The sputtering apparatus forms a plasma to plate a very small amount of target metal on a cathode substrate. The plasma formation requires a vacuum degree of about 1 to 10 ^-5 torr, and the plating speed is influenced by various factors such as the type and the degree of vacuum of the substrate metal. It is conducted under appropriate conditions. However, in order to control the thickness very precisely, the sputtering speed must be lowered, and in actual manufacture, it is necessary to install a plurality of sputtering apparatuses to correspond to the steel plate climbing speed and the plating thickness.

As described above, after the Al or Al alloy plating is performed on the base steel sheet by sputtering, the plated steel sheet is deposited in a plating bath to perform zinc plating. The hot dip galvanizing bath shares GI and GA steel sheets without any change in Al composition. It is not possible to suppress the Fe / Zn diffusion reaction because it does not need to suppress the Fe / Zn diffusion reaction, and it is not necessary to add Al component in the plating bath and it is difficult to adjust Al component in the plating bath. May be present but less than 0.01%.

Hereinafter, the present invention will be described in more detail with reference to Examples.

Example

After annealing and annealing the cold rolled steel sheet at a thickness of 0.5mm and a size of 50 × 50mm at 760 ℃, and plating the Al or Al alloy under the conditions shown in Table 1 in the sputtering apparatus after activation treatment, the hot-dip galvanizing bath containing Al of 0.01% or less At 90-110 g / m2. The sample prepared as described above was visually observed and the adhesion was evaluated by the process of OT bending test to tape peeling test. The plating appearance evaluated the grade equivalent to the surface of a normal hot-dip galvanized steel sheet as favorable, and evaluated the plating adhesiveness as the state in which the zinc plating did not adhere to the tape.

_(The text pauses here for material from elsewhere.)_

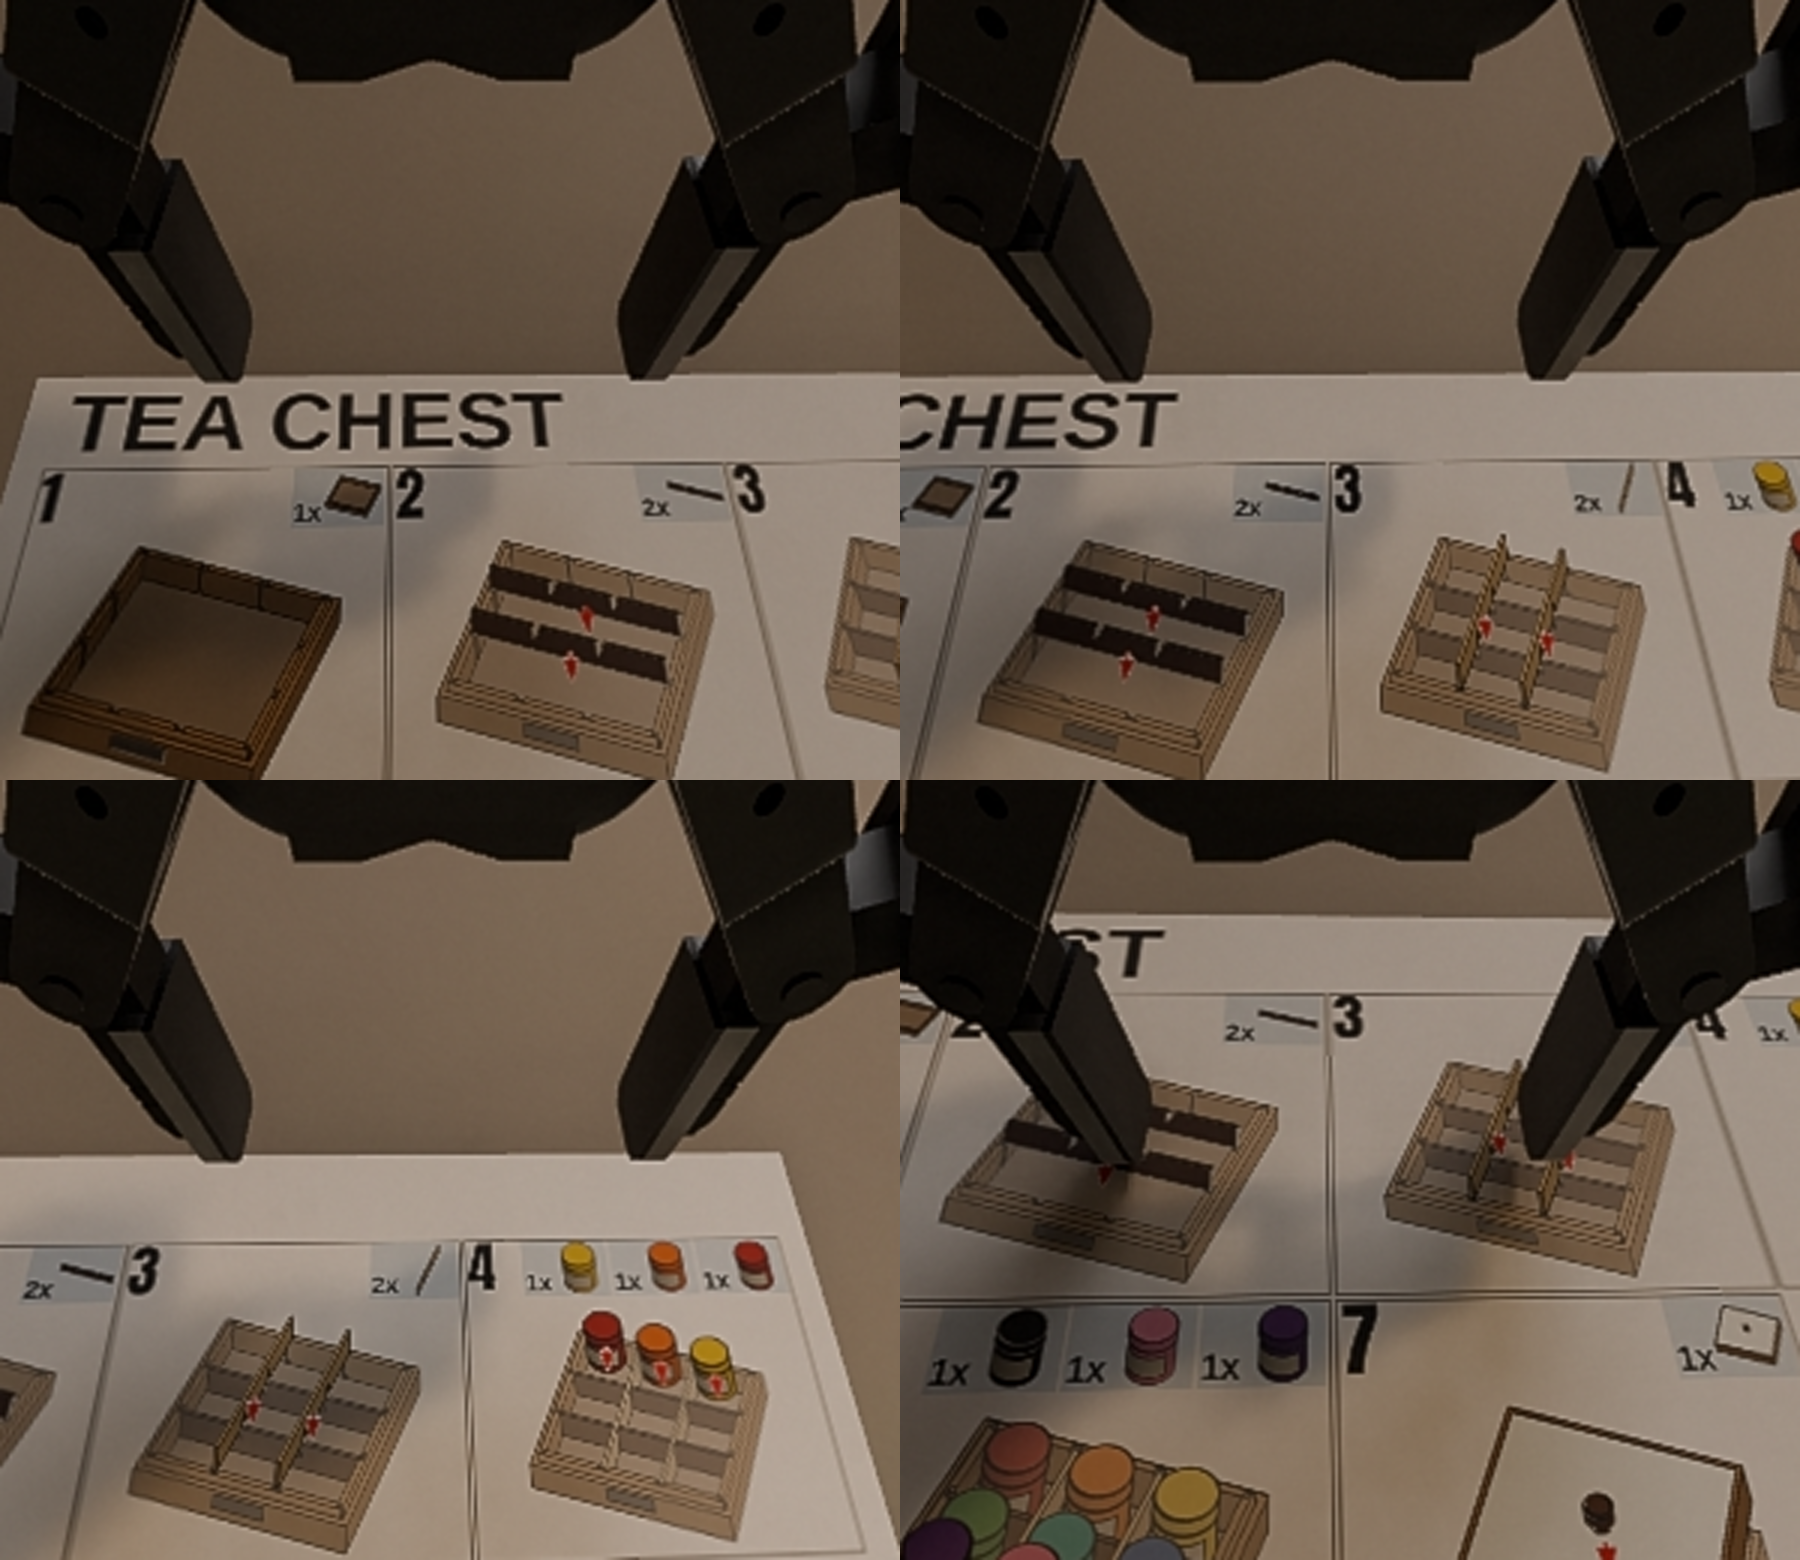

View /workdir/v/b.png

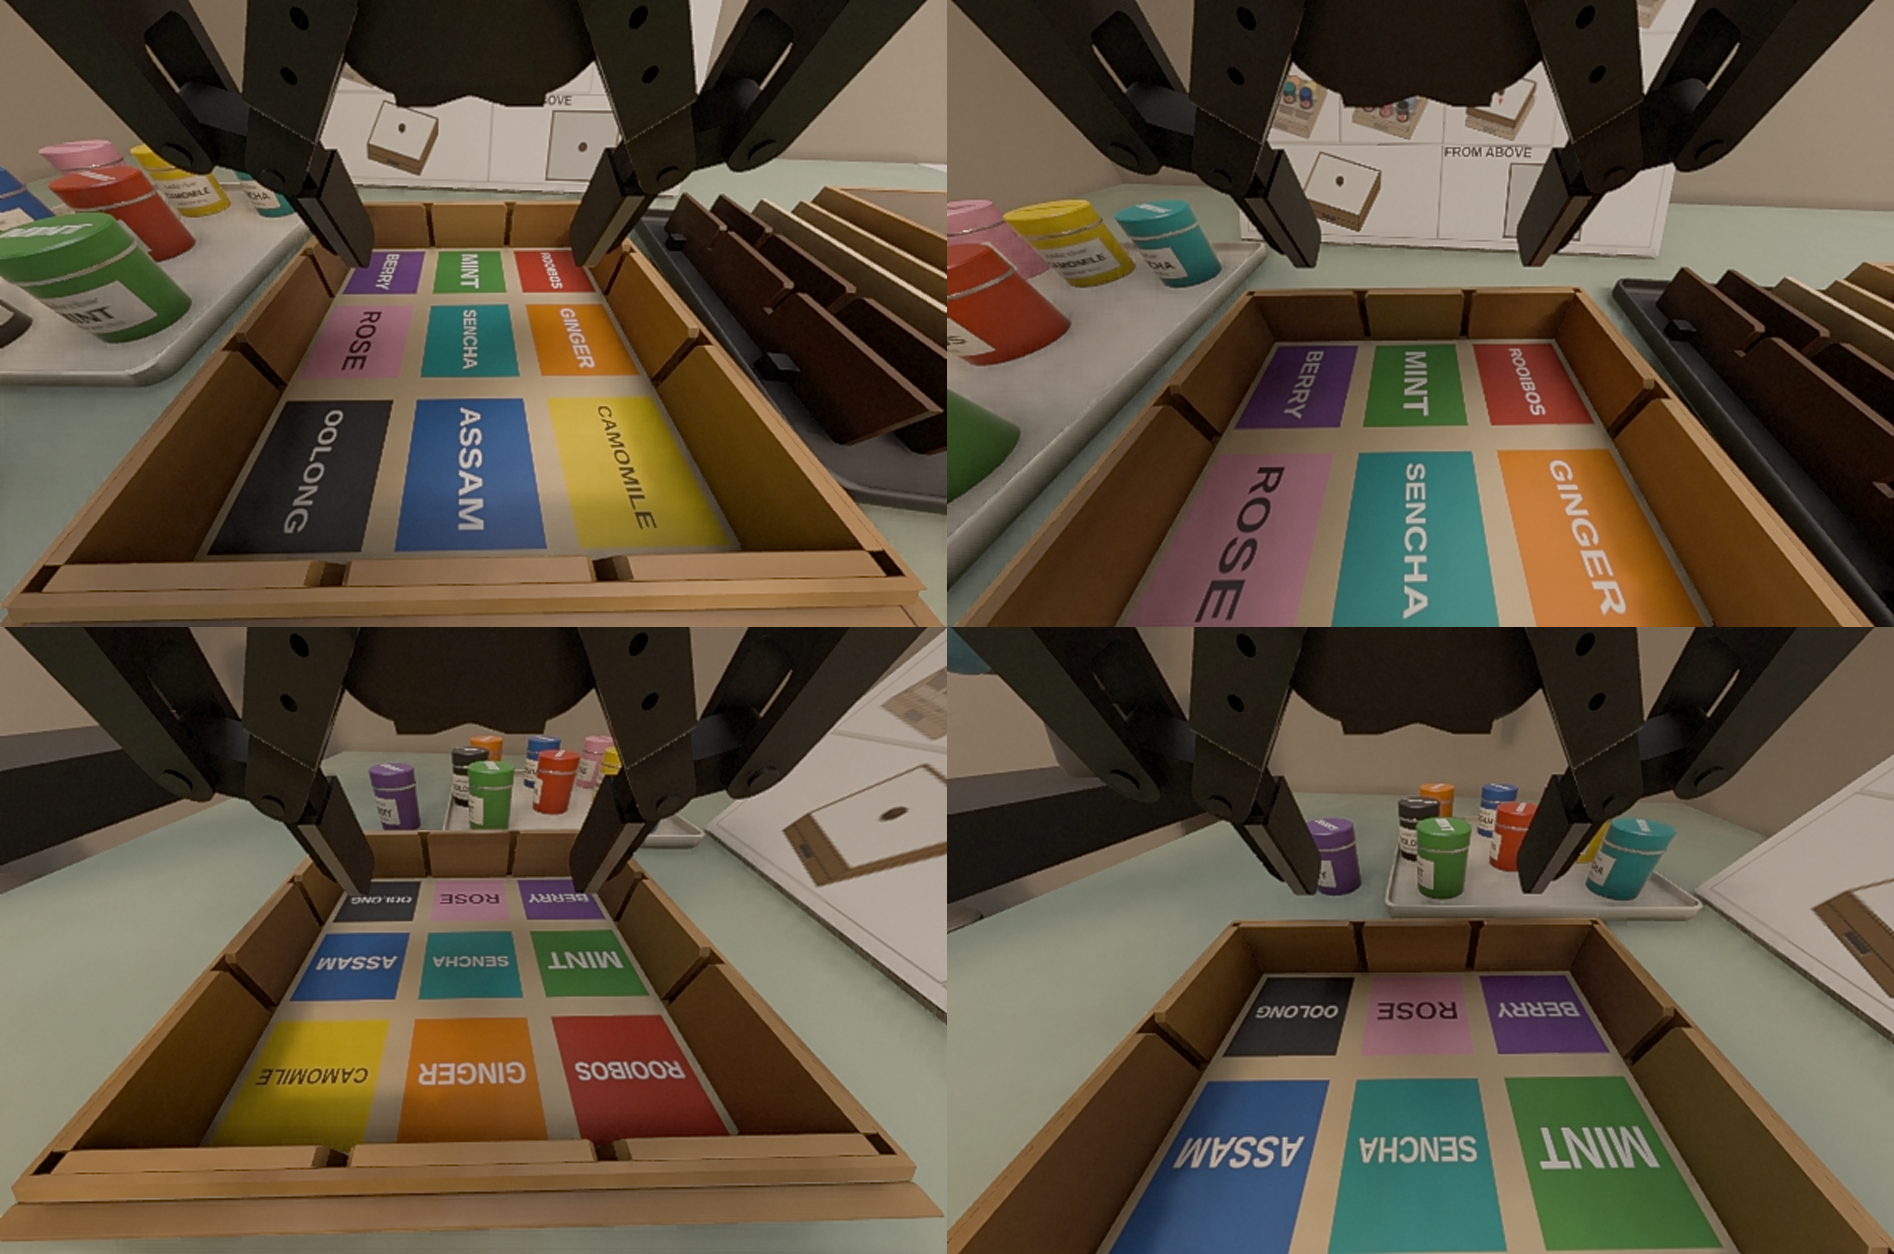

number Al plating thickness by sputtering (㎛) Plating appearance Adhesion Remarks One 0.01 Good Good Foot honor 2 0.1 Good Good " 3 0.5 Good Good " 4 1.0 Good Good " 5 none Defective Park Lee Comparative Example 6 0.001 Defective Detachment " 7 1.5 Defective Good "

As can be seen from Table 1, both the appearance and plating adhesion of the present invention were found to be good.

Therefore, as described above, according to the present invention, regardless of the type of steel sheet of the hot dip galvanized (GI) steel sheet or alloyed hot dip galvanized (GA) steel sheet, the hot dip galvanizing bath is used as the same, and the Al component in the plating bath is adjusted. This eliminates the need for quality improvements, as well as lower manufacturing costs and productivity.

Claims (1)

After annealing the steel sheet and activating the plate, the plated layer was formed by precisely plating Al and Al alloys with a thickness of 10 nm to 1 μm by sputtering on the base steel sheet, and then forming Al in a molten zinc plating bath containing no Al component. A method for producing a hot-dip galvanized steel sheet which does not require Al component adjustment in a plating bath, by immersing the plated steel sheet and performing galvanizing so that the Al component composition in the plating bath does not need to be changed.